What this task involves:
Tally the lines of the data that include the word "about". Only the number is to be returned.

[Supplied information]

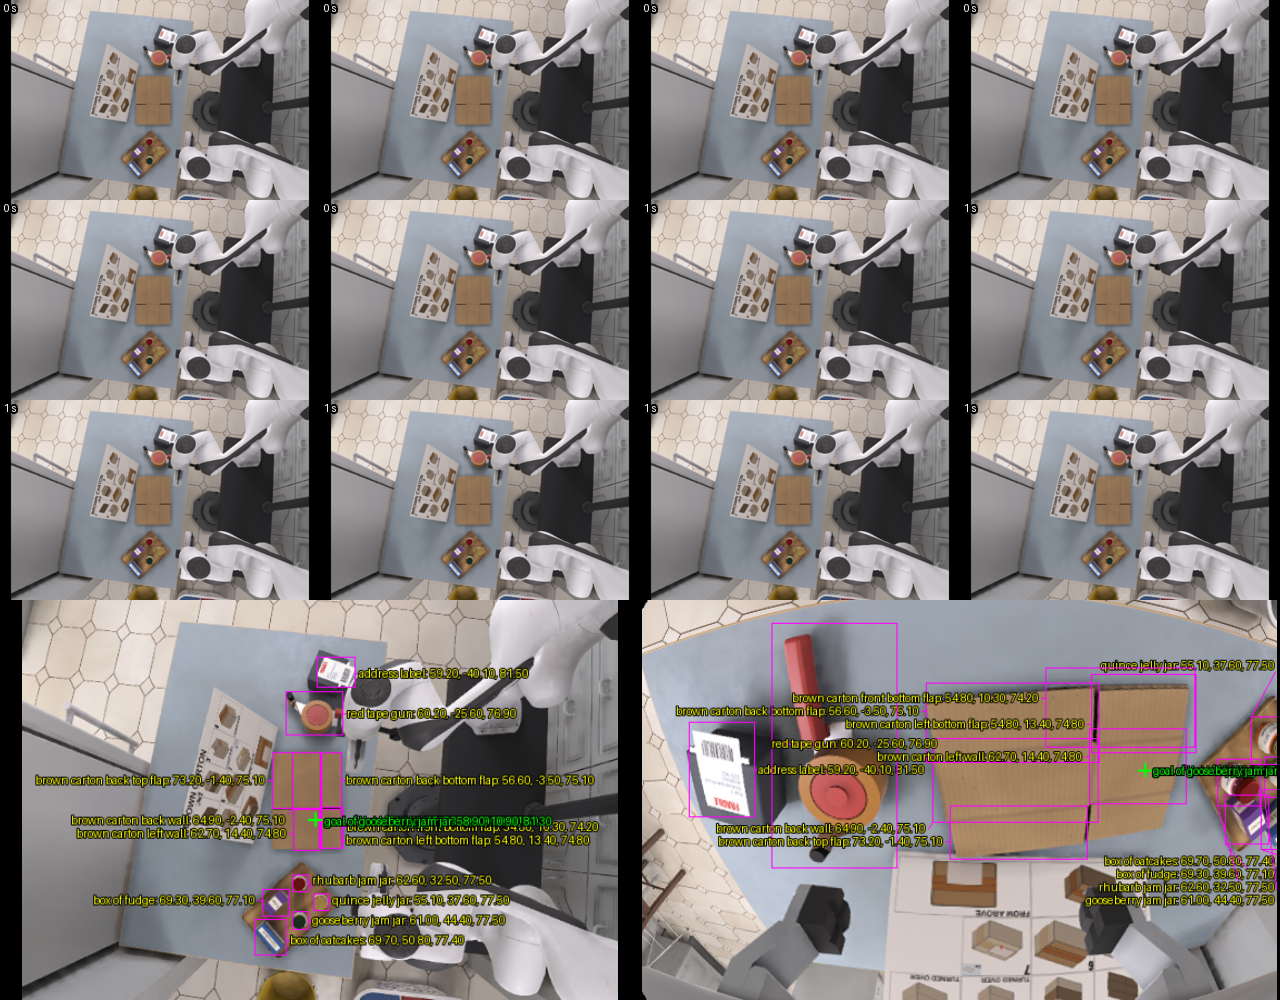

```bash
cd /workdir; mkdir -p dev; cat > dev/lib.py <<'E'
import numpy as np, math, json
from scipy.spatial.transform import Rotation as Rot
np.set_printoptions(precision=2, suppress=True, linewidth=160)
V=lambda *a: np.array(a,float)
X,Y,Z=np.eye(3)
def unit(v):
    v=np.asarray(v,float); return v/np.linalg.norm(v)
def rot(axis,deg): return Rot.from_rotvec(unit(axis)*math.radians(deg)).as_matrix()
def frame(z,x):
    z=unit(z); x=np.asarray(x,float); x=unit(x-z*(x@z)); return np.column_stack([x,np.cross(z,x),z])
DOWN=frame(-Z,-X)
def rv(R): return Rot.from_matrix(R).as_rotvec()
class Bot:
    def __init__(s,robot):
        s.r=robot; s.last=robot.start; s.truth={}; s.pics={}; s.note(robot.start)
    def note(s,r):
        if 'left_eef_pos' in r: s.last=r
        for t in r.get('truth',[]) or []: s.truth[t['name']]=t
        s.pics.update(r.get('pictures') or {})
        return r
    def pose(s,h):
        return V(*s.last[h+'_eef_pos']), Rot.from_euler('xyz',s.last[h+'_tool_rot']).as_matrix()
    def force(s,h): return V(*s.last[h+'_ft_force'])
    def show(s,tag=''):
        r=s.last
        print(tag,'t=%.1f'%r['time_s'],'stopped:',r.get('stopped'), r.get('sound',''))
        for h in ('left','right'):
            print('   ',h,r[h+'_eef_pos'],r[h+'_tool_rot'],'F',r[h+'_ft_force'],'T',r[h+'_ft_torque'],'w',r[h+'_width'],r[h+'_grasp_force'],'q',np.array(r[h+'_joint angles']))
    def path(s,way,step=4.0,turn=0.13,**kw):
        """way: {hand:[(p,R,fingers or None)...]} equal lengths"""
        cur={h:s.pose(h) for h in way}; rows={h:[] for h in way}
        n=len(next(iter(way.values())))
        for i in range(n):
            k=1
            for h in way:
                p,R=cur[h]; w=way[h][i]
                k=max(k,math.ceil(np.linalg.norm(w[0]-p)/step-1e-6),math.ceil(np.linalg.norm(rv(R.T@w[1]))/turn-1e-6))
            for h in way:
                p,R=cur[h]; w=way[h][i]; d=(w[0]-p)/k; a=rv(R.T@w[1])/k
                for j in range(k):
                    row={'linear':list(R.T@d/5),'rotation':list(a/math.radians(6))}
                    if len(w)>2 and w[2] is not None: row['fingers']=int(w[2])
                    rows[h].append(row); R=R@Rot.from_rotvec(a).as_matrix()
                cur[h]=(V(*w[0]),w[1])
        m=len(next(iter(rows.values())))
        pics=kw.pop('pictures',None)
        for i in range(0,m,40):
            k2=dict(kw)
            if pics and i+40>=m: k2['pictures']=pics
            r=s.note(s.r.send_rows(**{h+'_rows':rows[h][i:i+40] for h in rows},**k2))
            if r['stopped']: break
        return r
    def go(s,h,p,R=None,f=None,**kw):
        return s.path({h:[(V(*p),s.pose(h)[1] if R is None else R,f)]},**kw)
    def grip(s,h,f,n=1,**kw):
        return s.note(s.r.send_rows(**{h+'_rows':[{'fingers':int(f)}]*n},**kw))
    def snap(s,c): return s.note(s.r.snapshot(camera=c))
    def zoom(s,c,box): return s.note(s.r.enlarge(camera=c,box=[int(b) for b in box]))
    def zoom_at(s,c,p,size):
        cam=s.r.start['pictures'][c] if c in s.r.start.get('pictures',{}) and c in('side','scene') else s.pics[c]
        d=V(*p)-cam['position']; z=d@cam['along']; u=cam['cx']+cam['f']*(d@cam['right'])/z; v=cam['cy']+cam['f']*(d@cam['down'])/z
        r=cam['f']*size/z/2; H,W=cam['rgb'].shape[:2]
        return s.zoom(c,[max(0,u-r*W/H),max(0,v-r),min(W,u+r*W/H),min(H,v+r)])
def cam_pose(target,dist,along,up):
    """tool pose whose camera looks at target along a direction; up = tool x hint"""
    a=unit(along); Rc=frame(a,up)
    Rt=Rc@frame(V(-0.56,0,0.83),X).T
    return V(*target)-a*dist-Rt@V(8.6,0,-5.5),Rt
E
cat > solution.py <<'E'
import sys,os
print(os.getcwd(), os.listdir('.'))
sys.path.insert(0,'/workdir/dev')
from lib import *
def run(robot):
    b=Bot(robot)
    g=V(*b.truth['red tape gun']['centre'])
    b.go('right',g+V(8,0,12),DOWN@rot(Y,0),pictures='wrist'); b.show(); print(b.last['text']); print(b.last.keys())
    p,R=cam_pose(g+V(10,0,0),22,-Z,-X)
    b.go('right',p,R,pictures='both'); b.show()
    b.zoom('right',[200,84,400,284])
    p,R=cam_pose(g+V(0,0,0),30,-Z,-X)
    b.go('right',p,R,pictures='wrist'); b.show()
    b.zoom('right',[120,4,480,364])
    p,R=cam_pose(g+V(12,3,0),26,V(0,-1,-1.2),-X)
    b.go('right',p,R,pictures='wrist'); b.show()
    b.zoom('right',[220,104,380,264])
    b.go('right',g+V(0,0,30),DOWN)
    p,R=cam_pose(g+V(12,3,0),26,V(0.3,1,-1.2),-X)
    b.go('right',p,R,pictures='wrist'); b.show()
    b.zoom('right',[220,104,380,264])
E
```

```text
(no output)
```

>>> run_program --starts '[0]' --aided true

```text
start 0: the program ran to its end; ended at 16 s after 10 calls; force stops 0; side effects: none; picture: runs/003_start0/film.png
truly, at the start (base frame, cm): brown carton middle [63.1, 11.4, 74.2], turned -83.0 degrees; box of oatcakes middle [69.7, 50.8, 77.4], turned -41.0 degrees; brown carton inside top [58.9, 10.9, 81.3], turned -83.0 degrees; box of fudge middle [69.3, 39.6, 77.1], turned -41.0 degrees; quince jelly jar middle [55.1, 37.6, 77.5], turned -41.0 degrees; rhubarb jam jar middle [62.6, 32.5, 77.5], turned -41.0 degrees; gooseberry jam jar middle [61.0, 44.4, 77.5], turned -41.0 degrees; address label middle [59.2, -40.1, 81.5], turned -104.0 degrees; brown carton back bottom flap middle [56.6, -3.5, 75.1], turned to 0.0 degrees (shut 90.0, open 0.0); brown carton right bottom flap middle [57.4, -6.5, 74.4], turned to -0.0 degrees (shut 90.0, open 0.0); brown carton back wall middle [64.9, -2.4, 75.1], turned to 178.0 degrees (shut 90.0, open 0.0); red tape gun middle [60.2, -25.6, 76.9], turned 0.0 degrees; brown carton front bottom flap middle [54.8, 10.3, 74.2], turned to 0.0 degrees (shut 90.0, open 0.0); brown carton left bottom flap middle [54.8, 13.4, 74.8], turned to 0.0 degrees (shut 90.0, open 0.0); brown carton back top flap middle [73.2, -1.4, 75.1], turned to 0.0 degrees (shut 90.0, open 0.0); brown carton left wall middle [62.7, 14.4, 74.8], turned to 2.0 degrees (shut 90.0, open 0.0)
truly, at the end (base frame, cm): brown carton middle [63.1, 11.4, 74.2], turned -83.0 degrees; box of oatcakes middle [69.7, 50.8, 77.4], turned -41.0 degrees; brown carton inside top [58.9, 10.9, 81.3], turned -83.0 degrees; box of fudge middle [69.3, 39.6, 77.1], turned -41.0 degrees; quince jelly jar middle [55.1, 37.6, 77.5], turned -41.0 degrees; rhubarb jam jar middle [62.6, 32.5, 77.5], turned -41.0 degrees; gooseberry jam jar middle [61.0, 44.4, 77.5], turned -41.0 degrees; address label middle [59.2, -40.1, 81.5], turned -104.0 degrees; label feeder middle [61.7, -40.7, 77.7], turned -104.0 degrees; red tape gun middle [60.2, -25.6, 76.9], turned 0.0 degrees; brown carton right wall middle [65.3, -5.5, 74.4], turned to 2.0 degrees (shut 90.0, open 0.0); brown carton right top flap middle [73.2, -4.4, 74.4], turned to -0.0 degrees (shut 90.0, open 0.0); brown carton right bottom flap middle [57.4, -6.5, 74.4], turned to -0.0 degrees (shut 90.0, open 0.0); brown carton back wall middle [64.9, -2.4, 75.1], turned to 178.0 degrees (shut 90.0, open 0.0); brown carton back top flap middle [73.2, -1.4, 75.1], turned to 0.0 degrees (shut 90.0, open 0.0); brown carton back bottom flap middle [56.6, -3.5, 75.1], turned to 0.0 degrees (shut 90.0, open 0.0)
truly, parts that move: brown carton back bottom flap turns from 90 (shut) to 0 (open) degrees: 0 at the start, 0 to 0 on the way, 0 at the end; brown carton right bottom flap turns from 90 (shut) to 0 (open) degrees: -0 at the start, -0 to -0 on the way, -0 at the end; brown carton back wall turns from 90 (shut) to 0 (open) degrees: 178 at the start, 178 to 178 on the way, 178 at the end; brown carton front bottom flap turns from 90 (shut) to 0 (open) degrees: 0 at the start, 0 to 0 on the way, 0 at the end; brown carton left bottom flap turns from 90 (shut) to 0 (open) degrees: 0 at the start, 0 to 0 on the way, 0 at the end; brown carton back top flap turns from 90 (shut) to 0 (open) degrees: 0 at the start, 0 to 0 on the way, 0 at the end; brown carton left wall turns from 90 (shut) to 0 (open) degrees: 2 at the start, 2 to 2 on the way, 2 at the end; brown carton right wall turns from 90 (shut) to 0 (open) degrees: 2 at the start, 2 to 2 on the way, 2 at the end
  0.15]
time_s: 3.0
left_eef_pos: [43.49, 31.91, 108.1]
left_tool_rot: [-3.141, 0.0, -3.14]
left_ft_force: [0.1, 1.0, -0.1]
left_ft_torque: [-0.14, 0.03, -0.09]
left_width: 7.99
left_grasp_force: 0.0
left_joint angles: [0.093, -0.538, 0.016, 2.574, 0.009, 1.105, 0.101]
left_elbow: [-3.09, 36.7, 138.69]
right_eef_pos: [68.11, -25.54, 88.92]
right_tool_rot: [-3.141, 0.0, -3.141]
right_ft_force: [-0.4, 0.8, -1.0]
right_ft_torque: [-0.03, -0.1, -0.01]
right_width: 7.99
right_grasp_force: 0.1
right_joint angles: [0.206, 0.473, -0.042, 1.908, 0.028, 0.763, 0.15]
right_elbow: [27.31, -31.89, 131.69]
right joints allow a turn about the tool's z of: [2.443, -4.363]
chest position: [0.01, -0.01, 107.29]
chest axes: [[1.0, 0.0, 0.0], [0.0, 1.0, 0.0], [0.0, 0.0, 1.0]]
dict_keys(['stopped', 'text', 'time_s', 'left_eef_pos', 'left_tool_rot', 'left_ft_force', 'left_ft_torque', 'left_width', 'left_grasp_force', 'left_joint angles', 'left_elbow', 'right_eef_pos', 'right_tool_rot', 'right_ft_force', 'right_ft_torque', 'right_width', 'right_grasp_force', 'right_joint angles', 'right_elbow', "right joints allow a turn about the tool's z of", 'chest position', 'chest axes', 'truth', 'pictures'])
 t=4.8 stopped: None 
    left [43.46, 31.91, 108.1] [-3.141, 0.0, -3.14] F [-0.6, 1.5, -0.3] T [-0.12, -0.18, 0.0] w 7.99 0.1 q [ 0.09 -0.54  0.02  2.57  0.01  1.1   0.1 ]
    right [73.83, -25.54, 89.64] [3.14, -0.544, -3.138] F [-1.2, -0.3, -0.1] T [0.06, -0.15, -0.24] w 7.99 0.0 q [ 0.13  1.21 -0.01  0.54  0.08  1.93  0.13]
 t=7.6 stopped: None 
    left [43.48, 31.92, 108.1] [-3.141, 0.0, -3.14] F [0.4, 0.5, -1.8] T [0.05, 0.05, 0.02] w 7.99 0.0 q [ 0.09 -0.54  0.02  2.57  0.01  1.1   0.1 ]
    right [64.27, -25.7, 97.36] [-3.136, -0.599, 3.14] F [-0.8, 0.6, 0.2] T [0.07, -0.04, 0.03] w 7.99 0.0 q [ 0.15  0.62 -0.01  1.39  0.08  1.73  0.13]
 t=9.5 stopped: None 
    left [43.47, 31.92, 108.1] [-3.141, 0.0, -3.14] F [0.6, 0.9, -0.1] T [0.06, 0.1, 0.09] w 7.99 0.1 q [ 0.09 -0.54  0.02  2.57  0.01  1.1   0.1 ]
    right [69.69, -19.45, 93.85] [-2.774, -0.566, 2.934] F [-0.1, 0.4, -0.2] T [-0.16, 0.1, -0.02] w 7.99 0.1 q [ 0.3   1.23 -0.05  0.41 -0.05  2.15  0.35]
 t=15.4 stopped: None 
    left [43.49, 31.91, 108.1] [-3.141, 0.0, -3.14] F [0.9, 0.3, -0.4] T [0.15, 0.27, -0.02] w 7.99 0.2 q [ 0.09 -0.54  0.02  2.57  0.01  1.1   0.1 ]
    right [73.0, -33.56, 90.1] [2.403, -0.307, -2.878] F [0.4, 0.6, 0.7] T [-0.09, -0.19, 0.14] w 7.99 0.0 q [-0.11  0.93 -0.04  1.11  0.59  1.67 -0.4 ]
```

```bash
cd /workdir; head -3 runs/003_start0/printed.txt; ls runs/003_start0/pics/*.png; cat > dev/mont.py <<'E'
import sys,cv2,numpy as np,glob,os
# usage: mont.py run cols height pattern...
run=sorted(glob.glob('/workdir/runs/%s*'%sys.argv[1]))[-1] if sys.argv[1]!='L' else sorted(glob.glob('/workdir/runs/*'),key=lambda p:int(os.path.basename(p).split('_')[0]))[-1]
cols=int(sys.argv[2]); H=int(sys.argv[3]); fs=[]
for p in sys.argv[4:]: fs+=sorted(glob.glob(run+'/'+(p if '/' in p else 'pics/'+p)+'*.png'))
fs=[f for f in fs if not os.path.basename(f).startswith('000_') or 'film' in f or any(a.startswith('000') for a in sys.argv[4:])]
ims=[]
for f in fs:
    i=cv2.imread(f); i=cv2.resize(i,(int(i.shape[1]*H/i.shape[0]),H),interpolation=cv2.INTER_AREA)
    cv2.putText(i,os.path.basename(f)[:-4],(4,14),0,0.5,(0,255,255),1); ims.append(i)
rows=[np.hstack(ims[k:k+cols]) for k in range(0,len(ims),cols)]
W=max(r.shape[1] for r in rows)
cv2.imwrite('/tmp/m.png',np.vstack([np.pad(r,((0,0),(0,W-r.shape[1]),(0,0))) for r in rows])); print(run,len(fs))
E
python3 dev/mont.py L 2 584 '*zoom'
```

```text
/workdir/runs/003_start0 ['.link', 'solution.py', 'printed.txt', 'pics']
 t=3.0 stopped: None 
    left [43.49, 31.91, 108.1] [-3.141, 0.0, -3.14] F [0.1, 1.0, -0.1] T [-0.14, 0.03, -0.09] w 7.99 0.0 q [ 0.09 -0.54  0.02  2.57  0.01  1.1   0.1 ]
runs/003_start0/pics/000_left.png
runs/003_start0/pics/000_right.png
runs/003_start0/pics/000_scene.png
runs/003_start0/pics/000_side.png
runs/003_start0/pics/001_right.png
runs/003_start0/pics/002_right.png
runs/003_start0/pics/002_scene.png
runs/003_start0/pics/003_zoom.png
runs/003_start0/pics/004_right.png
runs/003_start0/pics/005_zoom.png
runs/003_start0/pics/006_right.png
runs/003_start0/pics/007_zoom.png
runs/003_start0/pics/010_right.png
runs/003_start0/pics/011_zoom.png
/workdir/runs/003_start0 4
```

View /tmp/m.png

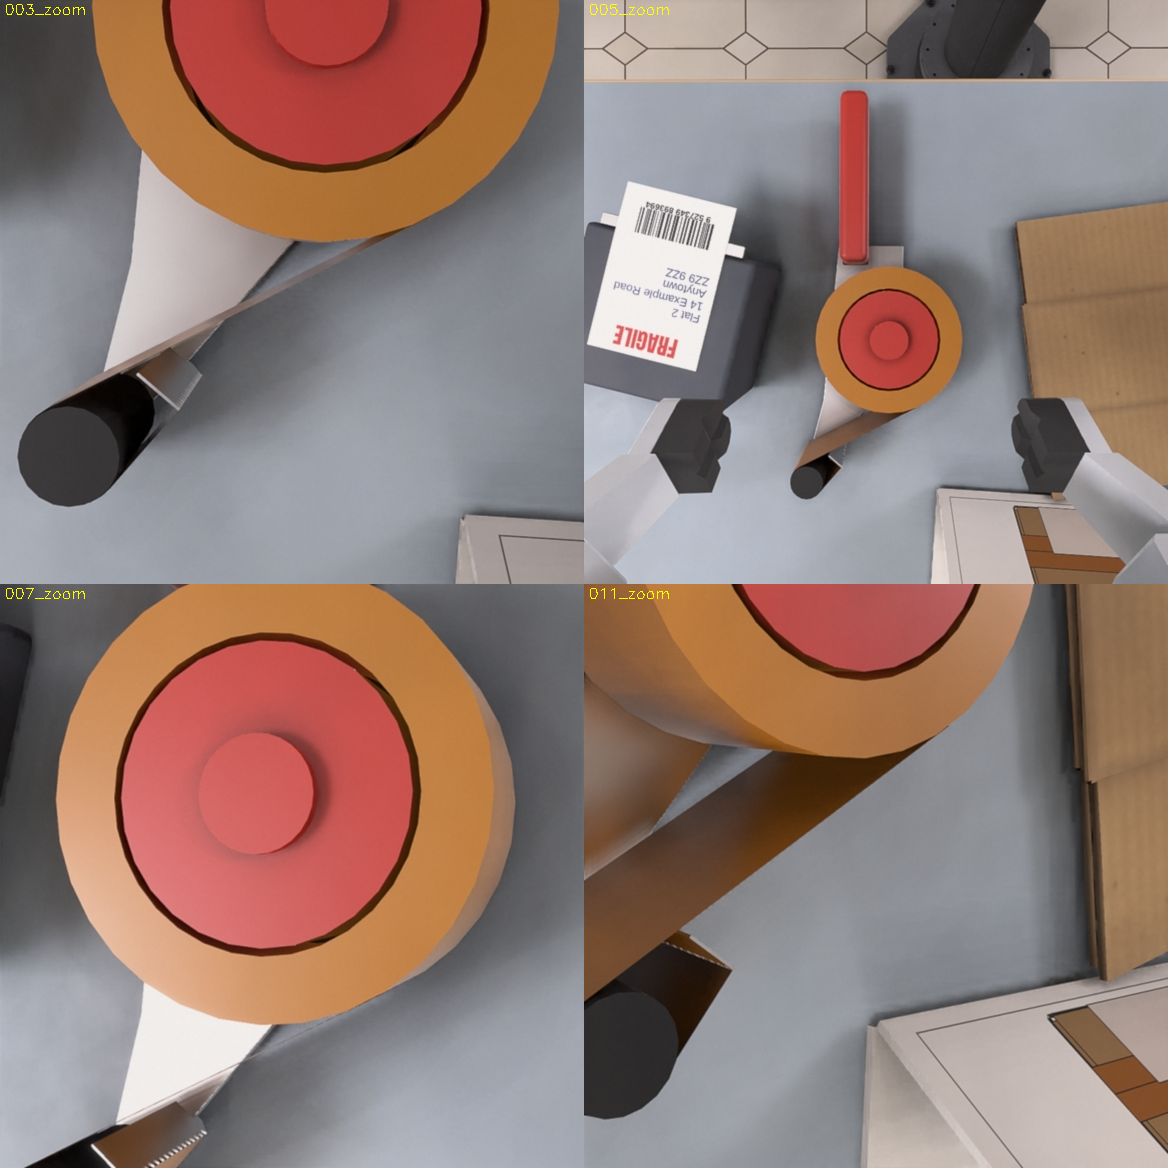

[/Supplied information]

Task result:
2